September 8, 2015 By Elsevier

Injection drug users have a higher risk of needing another operation or dying following the procedure. Injection drug users who undergo surgery for infective endocarditis (IE) have a significantly higher risk of reoperation or death between three and six months after surgery compared to patients who develop endocarditis who are not IV drug abusers, according to an article in the September 2015 issue of the Annals of Thoracic Surgery.

IE is an infection caused by bacteria that enter the bloodstream and get into the heart lining, a heart valve, or a blood vessel. Previously, the main risk factor for IE was rheumatic heart disease but recent research has shown that other risk factors have gained prominence, including injection drug use (IDU), prosthetic valve infection, degenerative valvular disease, and hemodialysis.

“Injection drug use is a growing public health problem, especially among young adults between 20 and 35 years of age,” said Nabin K. Shrestha, MD, MPH, from the Cleveland Clinic, who led the study. “Injecting drugs into the bloodstream carries with it the potential for inadvertently introducing microorganisms into the bloodstream, which can settle on heart valves and cause IE.”

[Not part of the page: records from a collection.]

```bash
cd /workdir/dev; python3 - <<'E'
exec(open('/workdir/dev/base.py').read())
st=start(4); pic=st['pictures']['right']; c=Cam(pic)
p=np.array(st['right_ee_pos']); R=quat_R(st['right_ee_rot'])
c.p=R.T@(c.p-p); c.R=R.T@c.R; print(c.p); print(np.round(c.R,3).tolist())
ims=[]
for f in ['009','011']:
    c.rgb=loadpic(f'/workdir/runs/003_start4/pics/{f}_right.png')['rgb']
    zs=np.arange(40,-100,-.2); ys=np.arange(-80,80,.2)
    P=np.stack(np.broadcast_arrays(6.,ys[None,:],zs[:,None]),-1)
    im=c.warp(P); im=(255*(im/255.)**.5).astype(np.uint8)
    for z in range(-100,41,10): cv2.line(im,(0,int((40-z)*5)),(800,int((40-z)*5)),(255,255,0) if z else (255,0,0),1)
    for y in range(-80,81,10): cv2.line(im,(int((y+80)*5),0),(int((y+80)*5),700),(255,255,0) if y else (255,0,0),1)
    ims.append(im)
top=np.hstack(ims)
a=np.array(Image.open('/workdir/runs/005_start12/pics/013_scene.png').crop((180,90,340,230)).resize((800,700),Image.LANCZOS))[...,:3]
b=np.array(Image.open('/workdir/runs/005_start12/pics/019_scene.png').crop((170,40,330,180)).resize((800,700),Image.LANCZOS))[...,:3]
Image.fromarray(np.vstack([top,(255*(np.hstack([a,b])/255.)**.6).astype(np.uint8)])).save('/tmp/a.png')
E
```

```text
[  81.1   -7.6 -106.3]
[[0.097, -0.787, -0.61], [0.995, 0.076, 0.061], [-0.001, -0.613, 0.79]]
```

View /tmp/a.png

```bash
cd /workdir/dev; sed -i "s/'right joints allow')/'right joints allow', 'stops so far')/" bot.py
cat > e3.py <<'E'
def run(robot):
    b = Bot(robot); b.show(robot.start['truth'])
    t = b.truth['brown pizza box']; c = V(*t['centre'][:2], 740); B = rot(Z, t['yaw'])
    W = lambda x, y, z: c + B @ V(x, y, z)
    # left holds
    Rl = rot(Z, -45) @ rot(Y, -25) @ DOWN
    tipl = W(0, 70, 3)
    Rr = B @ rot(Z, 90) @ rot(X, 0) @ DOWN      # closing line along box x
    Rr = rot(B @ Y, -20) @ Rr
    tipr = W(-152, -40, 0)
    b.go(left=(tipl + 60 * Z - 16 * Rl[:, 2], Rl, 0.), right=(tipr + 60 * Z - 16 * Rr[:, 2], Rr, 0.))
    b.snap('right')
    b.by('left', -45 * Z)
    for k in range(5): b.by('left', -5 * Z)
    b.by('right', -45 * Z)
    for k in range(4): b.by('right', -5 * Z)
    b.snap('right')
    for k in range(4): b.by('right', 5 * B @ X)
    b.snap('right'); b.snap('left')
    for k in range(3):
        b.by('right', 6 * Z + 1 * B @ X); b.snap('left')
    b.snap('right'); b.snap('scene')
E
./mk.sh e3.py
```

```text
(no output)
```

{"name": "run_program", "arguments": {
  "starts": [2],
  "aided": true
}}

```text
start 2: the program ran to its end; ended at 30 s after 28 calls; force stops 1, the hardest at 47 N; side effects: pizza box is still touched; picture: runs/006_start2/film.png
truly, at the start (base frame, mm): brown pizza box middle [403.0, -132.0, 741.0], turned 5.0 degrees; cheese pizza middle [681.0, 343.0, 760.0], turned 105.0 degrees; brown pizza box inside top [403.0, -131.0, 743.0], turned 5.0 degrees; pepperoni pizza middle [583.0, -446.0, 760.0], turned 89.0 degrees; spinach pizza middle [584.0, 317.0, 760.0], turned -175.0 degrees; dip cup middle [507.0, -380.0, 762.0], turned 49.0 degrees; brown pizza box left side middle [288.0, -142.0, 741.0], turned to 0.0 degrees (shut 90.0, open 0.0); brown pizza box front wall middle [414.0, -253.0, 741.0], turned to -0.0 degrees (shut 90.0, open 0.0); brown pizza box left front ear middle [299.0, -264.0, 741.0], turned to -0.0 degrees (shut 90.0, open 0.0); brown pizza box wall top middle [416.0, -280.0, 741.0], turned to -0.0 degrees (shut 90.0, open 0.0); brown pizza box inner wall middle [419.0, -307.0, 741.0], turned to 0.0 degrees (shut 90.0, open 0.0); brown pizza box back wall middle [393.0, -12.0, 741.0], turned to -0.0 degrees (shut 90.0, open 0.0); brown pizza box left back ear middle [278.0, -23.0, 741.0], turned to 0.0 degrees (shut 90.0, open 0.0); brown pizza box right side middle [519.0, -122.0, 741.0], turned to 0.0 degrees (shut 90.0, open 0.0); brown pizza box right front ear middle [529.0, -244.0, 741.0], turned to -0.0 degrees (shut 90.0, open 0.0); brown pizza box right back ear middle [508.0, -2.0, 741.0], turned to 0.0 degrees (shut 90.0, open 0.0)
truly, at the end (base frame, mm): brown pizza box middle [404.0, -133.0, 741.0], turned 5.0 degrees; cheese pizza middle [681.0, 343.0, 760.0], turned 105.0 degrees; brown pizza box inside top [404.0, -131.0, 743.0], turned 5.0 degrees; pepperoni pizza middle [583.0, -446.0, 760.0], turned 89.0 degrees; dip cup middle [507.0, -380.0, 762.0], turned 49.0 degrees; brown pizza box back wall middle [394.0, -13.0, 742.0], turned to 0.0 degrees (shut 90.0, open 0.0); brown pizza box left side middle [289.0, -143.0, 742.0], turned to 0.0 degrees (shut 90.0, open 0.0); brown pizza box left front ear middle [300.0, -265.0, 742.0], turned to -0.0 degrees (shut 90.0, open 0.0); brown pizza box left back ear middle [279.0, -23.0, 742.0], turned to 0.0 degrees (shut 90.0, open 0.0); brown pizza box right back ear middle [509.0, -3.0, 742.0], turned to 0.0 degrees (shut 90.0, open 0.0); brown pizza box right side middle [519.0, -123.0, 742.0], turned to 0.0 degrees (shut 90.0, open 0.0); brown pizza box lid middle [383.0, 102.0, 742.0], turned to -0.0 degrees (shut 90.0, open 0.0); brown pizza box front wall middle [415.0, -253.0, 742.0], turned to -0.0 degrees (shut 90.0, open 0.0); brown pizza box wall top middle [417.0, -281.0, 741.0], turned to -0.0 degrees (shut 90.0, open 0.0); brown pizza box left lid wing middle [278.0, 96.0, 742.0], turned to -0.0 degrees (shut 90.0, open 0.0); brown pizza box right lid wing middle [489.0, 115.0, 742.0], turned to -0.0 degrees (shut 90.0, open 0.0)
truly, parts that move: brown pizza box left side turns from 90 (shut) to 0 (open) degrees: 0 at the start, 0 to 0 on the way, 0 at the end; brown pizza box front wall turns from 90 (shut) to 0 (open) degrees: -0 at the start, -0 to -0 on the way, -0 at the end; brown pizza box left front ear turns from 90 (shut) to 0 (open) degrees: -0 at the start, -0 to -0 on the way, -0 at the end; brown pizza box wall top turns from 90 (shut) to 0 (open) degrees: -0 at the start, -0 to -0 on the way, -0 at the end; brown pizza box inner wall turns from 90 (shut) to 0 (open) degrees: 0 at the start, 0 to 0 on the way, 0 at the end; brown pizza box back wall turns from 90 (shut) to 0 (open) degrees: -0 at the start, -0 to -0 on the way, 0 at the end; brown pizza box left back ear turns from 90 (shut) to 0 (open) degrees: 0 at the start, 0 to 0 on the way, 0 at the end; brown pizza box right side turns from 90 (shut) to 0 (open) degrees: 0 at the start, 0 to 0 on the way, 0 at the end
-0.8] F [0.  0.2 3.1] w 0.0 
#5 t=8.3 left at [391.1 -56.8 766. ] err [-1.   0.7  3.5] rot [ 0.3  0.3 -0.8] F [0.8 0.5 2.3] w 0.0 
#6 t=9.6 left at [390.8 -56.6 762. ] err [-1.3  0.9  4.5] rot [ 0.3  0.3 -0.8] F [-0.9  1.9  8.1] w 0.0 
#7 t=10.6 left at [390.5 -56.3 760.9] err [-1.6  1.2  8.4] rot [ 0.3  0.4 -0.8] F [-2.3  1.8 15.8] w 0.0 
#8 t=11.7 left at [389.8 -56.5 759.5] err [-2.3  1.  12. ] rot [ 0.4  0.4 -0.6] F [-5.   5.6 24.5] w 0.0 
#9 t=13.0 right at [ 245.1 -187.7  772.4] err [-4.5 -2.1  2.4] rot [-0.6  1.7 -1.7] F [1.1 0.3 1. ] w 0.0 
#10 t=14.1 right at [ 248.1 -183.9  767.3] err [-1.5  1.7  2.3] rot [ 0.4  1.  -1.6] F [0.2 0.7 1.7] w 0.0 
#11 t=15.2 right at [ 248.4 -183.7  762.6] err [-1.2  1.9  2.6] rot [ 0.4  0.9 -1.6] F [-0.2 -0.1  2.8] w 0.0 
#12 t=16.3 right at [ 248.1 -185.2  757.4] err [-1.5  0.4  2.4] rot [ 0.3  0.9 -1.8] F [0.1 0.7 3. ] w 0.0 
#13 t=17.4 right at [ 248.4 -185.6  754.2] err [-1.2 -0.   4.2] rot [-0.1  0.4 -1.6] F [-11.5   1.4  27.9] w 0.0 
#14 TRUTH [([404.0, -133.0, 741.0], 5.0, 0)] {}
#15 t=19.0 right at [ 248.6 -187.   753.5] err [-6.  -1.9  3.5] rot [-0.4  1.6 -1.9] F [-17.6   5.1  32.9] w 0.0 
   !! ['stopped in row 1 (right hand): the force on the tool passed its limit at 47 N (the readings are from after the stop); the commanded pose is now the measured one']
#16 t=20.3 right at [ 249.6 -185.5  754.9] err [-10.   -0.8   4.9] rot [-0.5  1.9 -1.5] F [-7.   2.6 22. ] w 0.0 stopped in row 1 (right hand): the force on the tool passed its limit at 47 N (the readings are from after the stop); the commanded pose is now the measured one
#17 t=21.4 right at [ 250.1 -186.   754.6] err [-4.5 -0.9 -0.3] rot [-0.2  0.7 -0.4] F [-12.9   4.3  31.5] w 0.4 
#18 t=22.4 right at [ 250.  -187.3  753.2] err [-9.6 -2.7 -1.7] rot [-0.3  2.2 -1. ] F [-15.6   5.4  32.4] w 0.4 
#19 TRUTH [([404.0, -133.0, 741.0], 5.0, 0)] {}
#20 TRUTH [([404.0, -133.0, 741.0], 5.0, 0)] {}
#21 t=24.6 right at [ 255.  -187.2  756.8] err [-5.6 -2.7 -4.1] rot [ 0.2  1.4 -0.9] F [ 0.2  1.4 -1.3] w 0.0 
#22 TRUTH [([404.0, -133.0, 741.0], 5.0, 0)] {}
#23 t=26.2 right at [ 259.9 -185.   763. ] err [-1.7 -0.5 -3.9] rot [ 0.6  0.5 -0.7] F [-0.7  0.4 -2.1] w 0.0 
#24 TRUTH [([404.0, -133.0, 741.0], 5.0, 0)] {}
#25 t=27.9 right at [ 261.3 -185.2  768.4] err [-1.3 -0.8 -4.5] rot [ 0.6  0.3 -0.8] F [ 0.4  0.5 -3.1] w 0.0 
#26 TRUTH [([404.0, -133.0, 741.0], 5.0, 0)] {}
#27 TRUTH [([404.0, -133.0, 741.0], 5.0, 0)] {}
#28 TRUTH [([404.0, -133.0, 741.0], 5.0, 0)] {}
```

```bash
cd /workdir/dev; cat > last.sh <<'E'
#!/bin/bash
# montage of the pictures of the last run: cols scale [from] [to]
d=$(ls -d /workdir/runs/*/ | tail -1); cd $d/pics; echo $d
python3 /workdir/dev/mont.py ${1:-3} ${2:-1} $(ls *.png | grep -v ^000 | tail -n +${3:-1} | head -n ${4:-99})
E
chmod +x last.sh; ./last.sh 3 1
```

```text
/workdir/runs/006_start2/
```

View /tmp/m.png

Dr. Shrestha and colleagues identified 536 patients who underwent surgery for IE at Cleveland Clinic between July 2007 and July 2012. Of those, 41 (8 percent) were active injection drug abusers.

They found that between three and six months after surgery, injection drug abusers had 10 times the risk of death or reoperation for IE than the patients who did not inject drugs. Before three months and after six months, however, all patients appeared to have similar risk for death or reoperation.

The researchers suggested that the timeframe for the increased risk was related to ongoing injection drug abuse that probably resumed soon after patients were discharged from the hospital; consequences started to become apparent at three months after surgery.

“A major limitation of current medical care for patients with IDU is that appropriate treatment for addiction is very difficult to come by due to a lack of providers or facilities or the lack of insurance or other means to pay for the scarce resources that may be available,” explained Dr. Shrestha. “Our hope is that this study can help patients with IDU and their doctors understand the magnitude of risk for endocarditis relapse during this time period and convince policy makers that IE treatment without adequately addressing the underlying addiction in patients with IDU prevents achieving outcomes that should otherwise be attainable.”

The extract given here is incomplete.